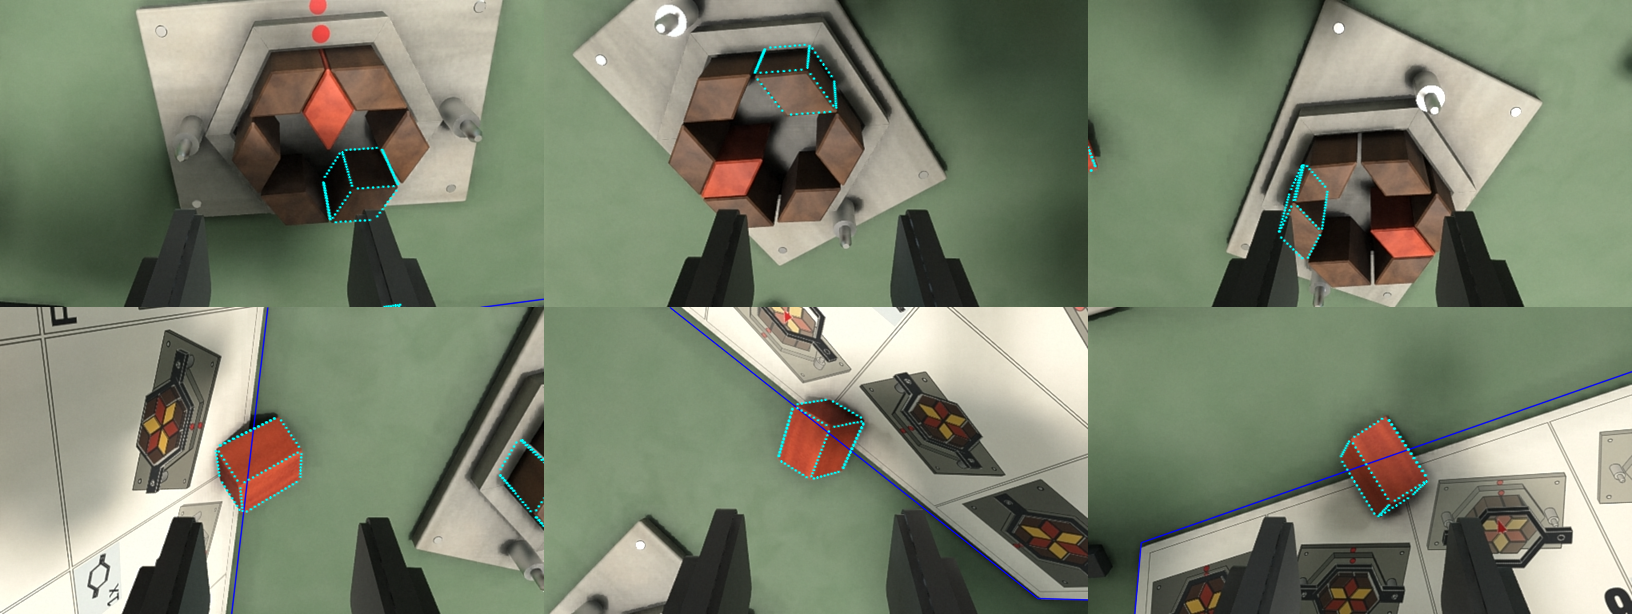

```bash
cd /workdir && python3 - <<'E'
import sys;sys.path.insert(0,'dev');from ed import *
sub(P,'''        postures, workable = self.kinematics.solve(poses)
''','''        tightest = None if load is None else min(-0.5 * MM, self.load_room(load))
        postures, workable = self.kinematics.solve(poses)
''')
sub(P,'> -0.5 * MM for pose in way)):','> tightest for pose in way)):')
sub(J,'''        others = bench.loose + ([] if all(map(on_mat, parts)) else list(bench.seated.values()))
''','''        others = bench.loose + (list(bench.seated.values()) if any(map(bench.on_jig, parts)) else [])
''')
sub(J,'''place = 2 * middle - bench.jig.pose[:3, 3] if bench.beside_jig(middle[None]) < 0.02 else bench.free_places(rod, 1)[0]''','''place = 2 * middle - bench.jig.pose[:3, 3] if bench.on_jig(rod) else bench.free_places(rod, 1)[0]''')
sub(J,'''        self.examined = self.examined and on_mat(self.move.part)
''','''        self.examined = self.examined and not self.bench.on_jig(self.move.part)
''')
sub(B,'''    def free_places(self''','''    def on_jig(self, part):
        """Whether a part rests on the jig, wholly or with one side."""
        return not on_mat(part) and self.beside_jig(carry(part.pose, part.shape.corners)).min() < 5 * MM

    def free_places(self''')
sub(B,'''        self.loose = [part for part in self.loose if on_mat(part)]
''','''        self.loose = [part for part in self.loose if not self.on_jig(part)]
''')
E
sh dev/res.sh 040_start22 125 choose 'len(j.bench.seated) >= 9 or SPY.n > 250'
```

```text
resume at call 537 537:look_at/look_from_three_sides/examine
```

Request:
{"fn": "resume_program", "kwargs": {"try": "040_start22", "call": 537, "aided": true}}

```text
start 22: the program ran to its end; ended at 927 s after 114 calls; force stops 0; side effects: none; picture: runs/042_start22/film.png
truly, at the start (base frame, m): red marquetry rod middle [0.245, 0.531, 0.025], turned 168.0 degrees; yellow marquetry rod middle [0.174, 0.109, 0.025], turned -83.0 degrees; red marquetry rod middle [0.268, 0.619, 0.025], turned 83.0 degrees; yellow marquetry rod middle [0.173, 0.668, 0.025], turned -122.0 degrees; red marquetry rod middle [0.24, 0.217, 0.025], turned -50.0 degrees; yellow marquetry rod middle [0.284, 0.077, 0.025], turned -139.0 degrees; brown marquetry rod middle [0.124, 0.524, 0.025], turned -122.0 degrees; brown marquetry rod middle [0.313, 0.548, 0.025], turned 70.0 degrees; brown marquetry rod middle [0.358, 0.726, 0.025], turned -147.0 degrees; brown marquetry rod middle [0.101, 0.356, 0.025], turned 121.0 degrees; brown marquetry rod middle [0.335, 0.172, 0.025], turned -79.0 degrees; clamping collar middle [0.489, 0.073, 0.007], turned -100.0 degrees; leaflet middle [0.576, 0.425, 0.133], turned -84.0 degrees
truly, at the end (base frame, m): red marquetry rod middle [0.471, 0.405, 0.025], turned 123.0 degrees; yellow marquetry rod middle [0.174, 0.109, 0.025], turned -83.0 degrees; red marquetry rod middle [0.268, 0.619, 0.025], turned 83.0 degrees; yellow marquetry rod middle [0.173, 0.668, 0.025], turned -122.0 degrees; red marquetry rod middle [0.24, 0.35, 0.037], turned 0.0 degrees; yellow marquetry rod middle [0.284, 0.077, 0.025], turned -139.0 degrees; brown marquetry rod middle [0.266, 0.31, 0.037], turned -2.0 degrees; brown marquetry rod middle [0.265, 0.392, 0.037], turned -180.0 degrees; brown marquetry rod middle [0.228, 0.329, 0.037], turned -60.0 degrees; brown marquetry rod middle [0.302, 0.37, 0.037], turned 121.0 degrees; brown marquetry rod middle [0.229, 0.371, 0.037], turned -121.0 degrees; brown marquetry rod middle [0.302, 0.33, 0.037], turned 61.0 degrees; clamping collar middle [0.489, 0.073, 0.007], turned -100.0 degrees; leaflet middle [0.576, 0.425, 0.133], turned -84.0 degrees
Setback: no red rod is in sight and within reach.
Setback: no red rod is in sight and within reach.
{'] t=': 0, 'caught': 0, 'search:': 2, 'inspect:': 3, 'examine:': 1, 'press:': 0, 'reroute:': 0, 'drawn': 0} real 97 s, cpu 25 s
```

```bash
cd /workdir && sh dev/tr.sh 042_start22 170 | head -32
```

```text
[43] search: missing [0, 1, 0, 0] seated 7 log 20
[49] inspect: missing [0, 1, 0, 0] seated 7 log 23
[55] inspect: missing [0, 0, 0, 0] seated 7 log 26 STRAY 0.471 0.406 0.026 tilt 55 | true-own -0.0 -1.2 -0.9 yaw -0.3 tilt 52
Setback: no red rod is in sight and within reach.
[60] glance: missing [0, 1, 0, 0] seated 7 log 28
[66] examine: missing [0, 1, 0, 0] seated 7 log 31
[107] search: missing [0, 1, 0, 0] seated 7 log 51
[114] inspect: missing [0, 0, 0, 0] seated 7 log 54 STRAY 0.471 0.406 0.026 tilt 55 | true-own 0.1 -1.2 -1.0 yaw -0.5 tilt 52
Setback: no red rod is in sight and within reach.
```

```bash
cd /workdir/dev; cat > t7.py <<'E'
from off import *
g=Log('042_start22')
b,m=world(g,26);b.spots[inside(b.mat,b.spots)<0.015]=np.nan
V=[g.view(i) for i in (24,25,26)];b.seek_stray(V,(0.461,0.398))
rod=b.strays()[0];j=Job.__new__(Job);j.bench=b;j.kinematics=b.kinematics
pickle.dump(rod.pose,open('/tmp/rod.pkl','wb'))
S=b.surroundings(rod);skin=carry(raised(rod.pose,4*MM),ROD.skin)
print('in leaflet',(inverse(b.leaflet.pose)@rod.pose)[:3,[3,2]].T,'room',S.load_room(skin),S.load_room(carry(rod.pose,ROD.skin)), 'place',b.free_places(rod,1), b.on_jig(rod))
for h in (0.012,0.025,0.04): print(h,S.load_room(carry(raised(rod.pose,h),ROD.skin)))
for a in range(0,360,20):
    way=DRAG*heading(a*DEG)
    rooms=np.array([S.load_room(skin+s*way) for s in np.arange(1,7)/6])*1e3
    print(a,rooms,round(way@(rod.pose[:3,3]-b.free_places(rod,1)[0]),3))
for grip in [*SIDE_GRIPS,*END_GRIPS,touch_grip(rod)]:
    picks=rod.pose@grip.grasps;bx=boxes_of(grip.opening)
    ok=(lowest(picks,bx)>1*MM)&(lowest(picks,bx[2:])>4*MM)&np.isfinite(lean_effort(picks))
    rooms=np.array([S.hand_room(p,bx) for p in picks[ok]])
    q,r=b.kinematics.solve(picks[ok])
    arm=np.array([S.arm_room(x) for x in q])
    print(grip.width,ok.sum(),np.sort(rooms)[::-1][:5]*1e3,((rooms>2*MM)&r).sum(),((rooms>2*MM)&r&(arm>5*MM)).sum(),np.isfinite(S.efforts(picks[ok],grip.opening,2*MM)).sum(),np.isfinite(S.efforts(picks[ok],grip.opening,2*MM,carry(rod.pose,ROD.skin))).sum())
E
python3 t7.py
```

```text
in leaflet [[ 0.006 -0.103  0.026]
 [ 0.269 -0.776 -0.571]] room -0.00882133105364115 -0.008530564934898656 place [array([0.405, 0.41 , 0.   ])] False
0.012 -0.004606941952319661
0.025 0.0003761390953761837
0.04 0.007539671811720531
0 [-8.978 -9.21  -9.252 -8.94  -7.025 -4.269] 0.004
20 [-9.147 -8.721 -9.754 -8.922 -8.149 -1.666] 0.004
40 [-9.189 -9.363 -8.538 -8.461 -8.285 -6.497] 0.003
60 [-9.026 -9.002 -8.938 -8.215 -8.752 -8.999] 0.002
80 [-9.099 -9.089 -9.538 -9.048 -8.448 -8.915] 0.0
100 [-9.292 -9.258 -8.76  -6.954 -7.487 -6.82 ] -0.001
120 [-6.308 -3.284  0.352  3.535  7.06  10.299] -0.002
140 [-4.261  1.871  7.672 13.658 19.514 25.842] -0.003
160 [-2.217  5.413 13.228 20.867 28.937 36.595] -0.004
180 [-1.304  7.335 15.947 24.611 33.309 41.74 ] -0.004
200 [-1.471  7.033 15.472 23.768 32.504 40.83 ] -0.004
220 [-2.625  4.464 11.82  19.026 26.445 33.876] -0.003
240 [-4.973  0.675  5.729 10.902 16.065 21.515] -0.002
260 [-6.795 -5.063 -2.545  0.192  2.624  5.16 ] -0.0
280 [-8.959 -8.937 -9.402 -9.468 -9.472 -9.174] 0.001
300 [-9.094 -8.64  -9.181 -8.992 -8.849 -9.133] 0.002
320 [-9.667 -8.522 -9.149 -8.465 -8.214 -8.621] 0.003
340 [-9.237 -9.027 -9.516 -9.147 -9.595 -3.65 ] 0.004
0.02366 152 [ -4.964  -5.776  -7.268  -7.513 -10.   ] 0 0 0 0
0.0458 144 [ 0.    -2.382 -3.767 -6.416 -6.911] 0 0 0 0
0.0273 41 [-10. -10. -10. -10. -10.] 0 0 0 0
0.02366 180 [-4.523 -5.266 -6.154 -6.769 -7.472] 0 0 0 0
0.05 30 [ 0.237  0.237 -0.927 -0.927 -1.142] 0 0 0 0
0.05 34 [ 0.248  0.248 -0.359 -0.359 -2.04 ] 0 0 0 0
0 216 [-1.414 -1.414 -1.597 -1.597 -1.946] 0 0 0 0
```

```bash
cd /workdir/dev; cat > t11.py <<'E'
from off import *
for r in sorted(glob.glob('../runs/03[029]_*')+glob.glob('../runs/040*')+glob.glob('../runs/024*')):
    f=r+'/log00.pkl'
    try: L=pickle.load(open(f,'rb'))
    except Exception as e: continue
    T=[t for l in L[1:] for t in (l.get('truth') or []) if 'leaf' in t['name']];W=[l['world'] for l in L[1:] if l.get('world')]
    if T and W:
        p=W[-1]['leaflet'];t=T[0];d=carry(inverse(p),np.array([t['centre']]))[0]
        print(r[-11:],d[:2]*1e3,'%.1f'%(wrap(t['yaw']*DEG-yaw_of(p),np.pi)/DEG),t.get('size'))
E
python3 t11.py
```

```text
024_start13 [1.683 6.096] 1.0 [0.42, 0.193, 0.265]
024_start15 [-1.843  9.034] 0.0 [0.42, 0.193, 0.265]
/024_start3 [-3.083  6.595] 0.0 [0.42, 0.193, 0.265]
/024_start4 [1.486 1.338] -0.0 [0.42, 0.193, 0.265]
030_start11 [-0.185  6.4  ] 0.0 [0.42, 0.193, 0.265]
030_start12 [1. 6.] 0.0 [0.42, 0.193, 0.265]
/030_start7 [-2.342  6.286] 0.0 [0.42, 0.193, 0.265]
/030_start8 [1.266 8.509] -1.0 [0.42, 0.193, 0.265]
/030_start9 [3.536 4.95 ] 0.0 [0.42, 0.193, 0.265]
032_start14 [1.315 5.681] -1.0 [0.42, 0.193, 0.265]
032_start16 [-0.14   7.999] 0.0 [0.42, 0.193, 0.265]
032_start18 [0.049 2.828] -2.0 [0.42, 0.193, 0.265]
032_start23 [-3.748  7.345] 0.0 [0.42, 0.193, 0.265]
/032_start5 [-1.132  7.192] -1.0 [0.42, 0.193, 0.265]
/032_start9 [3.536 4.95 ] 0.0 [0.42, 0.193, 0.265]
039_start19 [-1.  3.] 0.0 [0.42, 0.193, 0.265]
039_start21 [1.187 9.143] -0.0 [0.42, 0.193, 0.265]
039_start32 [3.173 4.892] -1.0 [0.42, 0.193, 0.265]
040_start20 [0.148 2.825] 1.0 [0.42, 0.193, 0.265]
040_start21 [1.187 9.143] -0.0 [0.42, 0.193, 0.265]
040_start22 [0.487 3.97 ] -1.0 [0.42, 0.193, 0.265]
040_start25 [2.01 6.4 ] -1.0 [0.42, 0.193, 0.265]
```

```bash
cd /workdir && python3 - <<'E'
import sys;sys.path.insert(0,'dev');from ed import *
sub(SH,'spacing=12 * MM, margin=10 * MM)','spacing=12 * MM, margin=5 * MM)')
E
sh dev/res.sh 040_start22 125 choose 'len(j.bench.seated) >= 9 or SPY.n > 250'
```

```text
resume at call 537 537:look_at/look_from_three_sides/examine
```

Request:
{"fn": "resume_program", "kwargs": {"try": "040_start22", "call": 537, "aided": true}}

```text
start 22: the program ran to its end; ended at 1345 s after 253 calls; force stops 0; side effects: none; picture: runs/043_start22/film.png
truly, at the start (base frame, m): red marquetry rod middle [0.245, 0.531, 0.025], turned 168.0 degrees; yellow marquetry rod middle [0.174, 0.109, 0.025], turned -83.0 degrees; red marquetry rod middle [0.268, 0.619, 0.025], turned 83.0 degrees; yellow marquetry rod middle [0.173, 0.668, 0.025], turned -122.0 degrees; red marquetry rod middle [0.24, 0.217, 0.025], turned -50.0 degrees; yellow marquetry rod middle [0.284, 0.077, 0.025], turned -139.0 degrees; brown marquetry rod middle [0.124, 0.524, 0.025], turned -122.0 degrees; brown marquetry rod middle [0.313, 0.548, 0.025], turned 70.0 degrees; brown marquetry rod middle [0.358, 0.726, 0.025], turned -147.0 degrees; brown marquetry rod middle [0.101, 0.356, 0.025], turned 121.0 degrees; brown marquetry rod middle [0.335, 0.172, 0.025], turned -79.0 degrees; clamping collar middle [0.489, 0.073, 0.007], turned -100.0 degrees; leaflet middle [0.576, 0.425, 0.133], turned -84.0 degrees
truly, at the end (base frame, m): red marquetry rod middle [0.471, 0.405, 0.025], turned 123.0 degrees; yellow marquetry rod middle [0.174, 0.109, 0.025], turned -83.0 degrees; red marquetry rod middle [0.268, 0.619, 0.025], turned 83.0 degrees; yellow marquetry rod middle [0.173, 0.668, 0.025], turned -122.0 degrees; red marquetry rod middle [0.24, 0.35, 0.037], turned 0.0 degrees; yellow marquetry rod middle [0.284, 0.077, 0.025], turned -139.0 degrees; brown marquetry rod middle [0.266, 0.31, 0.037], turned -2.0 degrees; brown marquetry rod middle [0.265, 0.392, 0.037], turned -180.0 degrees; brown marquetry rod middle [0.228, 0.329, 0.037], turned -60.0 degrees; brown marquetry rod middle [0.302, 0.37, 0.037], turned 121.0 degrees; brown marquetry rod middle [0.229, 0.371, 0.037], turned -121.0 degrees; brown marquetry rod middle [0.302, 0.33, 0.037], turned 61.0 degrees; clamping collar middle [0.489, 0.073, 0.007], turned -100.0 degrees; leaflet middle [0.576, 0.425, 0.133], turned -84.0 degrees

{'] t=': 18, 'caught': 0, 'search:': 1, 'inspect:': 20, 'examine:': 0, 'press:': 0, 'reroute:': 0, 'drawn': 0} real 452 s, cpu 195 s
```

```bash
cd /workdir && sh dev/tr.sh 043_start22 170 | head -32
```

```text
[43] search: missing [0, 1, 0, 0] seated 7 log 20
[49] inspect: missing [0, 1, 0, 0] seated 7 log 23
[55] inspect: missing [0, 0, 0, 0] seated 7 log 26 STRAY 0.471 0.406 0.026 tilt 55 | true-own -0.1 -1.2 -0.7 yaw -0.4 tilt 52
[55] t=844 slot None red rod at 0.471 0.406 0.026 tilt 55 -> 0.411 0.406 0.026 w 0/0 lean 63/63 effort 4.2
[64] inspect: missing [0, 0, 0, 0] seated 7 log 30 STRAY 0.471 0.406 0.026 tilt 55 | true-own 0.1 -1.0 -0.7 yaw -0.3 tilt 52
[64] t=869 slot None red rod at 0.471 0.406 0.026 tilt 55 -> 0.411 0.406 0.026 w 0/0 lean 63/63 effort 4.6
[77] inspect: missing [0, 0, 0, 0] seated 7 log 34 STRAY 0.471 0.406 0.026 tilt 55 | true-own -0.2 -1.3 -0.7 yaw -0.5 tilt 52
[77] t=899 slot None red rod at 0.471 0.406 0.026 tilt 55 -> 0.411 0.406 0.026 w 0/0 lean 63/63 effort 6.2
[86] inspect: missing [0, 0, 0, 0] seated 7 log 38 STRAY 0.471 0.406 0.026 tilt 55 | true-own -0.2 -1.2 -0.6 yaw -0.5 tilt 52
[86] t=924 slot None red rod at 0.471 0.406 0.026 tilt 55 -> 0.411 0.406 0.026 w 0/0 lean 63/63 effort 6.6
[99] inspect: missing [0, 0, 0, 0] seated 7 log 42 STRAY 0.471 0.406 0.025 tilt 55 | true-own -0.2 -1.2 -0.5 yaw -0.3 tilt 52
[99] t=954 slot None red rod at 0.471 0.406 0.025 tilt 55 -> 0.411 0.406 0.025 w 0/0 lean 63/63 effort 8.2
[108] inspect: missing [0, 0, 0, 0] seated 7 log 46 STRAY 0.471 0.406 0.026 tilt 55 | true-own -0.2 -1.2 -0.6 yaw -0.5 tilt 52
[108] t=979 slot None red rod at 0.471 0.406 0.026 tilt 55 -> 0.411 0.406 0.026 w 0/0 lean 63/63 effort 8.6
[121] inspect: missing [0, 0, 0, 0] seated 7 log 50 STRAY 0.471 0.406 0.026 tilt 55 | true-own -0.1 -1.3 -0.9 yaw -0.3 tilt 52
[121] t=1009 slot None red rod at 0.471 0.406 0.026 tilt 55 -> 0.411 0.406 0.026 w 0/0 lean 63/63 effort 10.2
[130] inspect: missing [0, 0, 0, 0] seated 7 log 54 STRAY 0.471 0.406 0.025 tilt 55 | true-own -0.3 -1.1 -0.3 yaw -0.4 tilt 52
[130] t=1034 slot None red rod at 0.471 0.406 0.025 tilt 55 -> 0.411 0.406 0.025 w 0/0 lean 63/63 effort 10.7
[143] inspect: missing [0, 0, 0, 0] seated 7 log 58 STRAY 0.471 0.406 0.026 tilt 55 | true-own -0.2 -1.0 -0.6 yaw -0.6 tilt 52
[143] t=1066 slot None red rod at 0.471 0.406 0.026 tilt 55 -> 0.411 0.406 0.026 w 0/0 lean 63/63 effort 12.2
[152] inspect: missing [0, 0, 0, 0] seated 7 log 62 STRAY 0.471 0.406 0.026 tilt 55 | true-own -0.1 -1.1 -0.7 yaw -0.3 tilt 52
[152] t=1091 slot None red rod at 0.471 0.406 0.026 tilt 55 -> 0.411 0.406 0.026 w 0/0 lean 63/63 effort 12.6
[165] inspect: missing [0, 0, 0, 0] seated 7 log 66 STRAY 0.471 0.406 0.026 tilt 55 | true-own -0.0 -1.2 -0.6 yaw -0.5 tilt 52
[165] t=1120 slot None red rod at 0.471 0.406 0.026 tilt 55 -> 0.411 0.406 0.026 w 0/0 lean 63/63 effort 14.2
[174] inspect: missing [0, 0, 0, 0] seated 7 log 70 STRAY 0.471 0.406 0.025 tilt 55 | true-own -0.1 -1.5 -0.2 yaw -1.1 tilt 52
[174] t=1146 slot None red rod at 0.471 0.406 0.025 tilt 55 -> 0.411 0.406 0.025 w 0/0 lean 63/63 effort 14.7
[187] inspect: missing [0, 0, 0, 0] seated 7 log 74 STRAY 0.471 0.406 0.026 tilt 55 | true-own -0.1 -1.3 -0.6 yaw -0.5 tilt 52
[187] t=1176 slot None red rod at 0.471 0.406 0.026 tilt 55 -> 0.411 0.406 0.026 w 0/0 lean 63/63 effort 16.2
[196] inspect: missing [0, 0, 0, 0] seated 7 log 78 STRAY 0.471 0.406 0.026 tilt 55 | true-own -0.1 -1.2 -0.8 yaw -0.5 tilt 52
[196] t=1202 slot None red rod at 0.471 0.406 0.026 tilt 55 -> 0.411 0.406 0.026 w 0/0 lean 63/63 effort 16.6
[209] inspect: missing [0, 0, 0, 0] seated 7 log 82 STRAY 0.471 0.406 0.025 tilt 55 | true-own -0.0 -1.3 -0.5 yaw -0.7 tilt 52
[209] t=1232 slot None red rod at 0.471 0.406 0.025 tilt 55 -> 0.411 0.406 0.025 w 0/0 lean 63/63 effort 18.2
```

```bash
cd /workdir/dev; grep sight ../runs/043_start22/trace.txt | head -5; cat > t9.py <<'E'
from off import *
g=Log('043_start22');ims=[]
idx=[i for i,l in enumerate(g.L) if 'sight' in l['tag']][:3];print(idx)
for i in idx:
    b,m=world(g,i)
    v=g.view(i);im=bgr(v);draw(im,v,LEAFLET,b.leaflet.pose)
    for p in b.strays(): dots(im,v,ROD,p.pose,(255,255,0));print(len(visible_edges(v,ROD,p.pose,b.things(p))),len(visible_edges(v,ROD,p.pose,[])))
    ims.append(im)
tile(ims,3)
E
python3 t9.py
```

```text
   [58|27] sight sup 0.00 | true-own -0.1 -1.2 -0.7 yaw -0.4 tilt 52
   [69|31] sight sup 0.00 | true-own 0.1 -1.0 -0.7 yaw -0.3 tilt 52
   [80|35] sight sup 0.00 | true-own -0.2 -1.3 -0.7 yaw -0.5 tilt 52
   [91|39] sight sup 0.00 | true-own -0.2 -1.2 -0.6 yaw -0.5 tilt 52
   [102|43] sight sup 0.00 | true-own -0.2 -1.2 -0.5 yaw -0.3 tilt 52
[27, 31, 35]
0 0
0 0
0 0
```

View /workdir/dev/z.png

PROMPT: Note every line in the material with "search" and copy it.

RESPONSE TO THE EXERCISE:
{'] t=': 0, 'caught': 0, 'search:': 2, 'inspect:': 3, 'examine:': 1, 'press:': 0, 'reroute:': 0, 'drawn': 0} real 97 s, cpu 25 s
[43] search: missing [0, 1, 0, 0] seated 7 log 20
[107] search: missing [0, 1, 0, 0] seated 7 log 51
{'] t=': 18, 'caught': 0, 'search:': 1, 'inspect:': 20, 'examine:': 0, 'press:': 0, 'reroute:': 0, 'drawn': 0} real 452 s, cpu 195 s
[43] search: missing [0, 1, 0, 0] seated 7 log 20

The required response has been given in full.